As happened in many gay communities, lesbians frequently felt marginalized in mixed groups and separated to form their own organizations, such as the GLOW Lesbian Forum and Lesbians in Love and Compromising Situations (LILACS). In 1990, Nkoli and Ditsie helped plan Johannesburg's first gay pride march.

Legal Reform

After the fall of apartheid, the legal status of gay and lesbian citizens quickly improved. In 1993, the interim constitution prohibited discrimination on the basis of sexual orientation. In 1994, a sweeping ruling by the Constitutional Court of South Africa struck down the sodomy law in the broadest possible terms.

In May 1996, with the adoption of the country's new constitution, South Africa became the first country to specifically protect glbtq people from discrimination. Section 9(3) of the constitution prohibits discrimination on the basis of race, gender, and sexual orientation, among other grounds.

From this constitutional fountain flowed a series of legal reforms. All laws that had discriminated against glbtq people, including disparate ages of consent for heterosexual and homosexual acts, were formally repealed following another significant ruling by the nation's Constitutional Court in 1998.

In 1998, Parliament passed an employment act that prohibits employment discrimination, while in 2000, it passed a law that prohibits discrimination in public services and accommodations.

In yet another landmark case, the Constitutional Court ruled in December 2005 that the prohibition of same-sex marriage violated the equal rights provision of the constitution. The Court gave Parliament one year to pass a law providing for same-sex marriage.

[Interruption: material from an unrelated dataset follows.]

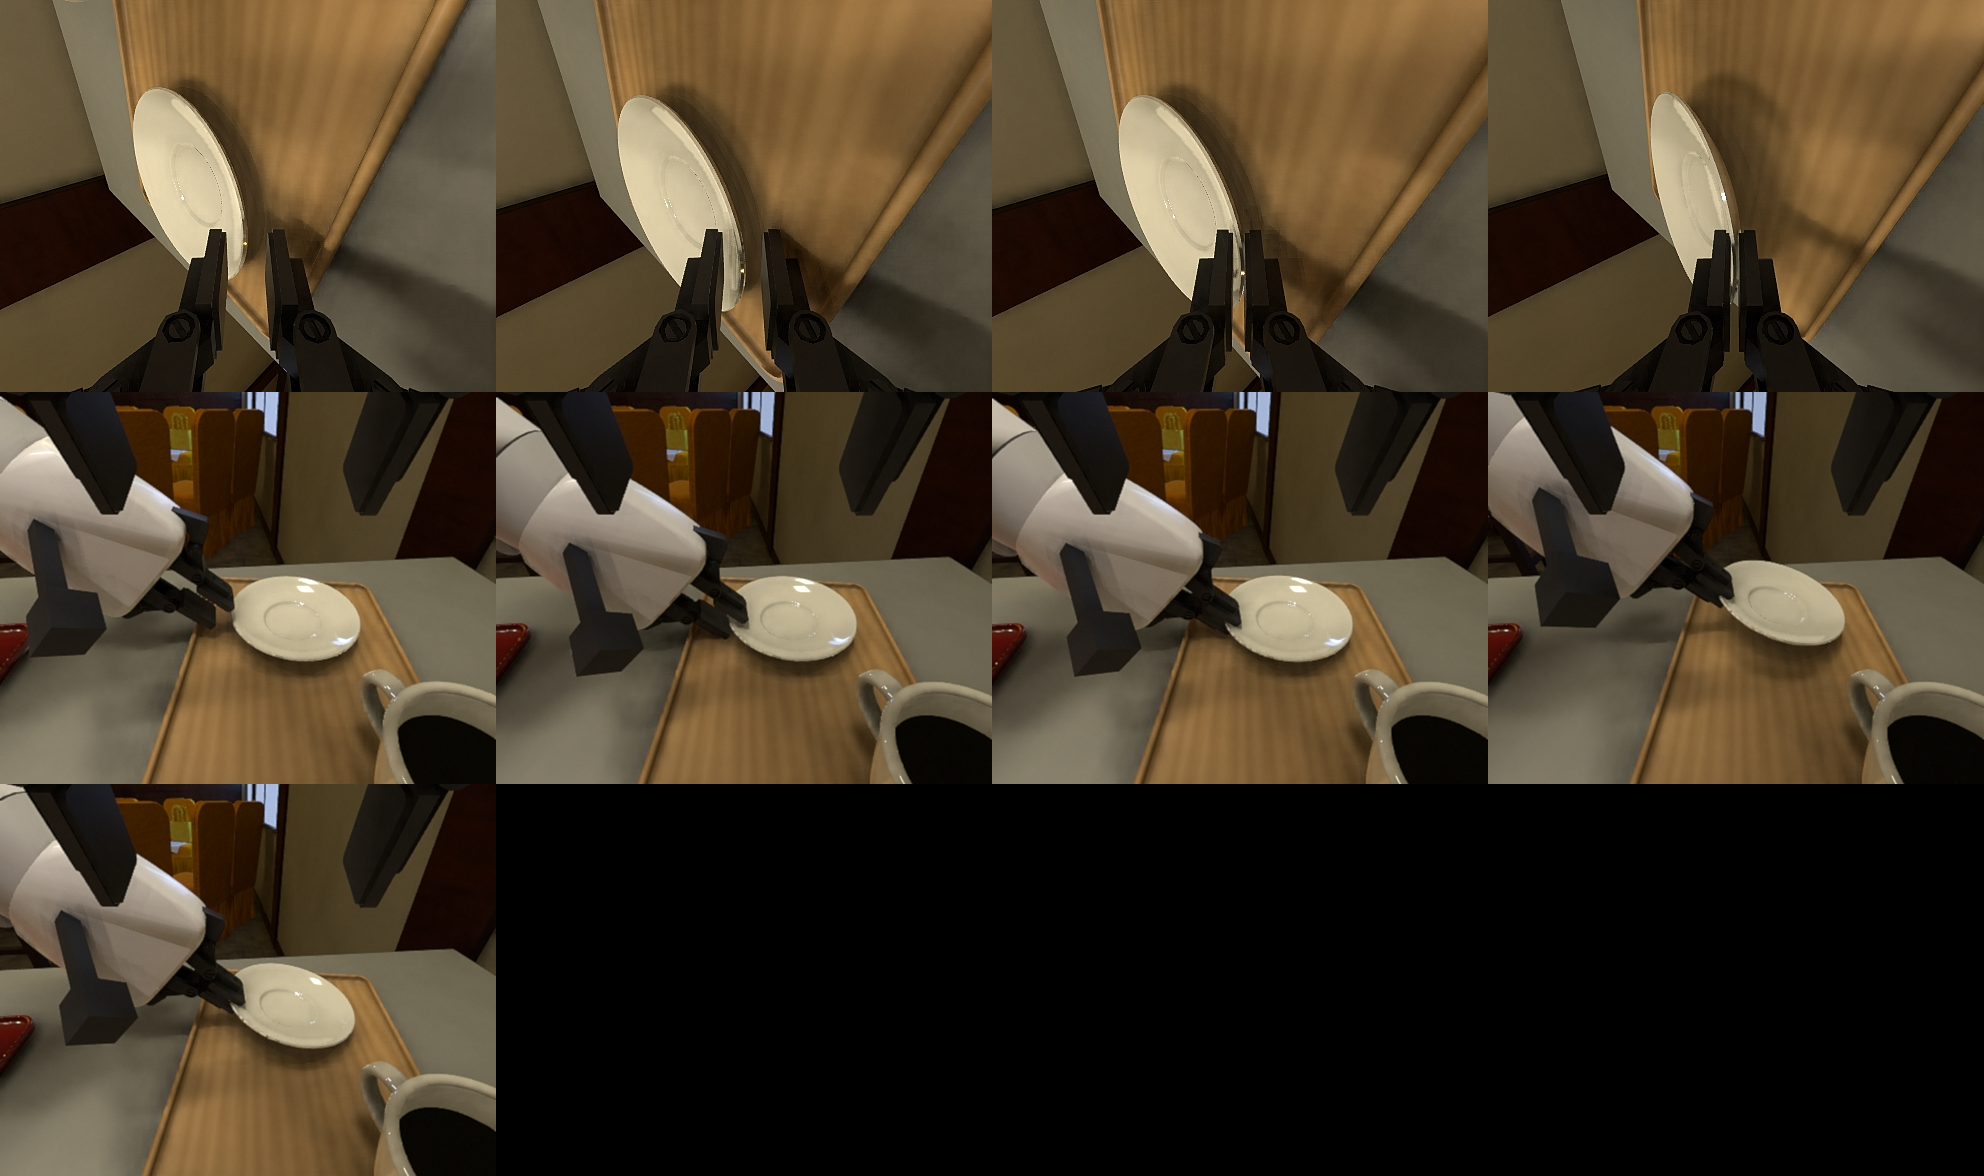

In November 2006, Parliament voted 230-41 in favor of a bill that authorized same-sex civil marriage, as well as civil unions for unmarried opposite-sex and same-sex couples. South Africa, thus, became the fifth country to achieve marriage equality.

The lop-sided vote in favor of marriage equality may, however, be misleading. Many of the Members of Parliament from the ruling African National Congress who voted in favor of equality did so not out of a conviction that same-sex marriage was a step toward progress, but in order to prevent a constitutional crisis in the new nation.

Indeed, current South Africa President Jacob Zuma loudly opposed the new law. Moreover, the law allows civil servants, as well as clergy, to refuse to perform same-sex marriages.

Passage of the marriage equality law did not end the debate about same-sex marriage, and anti-gay groups continue to lobby to overturn the law.

South Africa Today

Although South Africa in theory, and largely in practice, extends equal legal rights to its glbtq citizens, the South African queer community must contend with persistent cultural prejudices. One of the strongest biases that glbtq groups must combat is the commonly held belief that homosexuality is not a native African identity, but one of the corrupting influences of the West.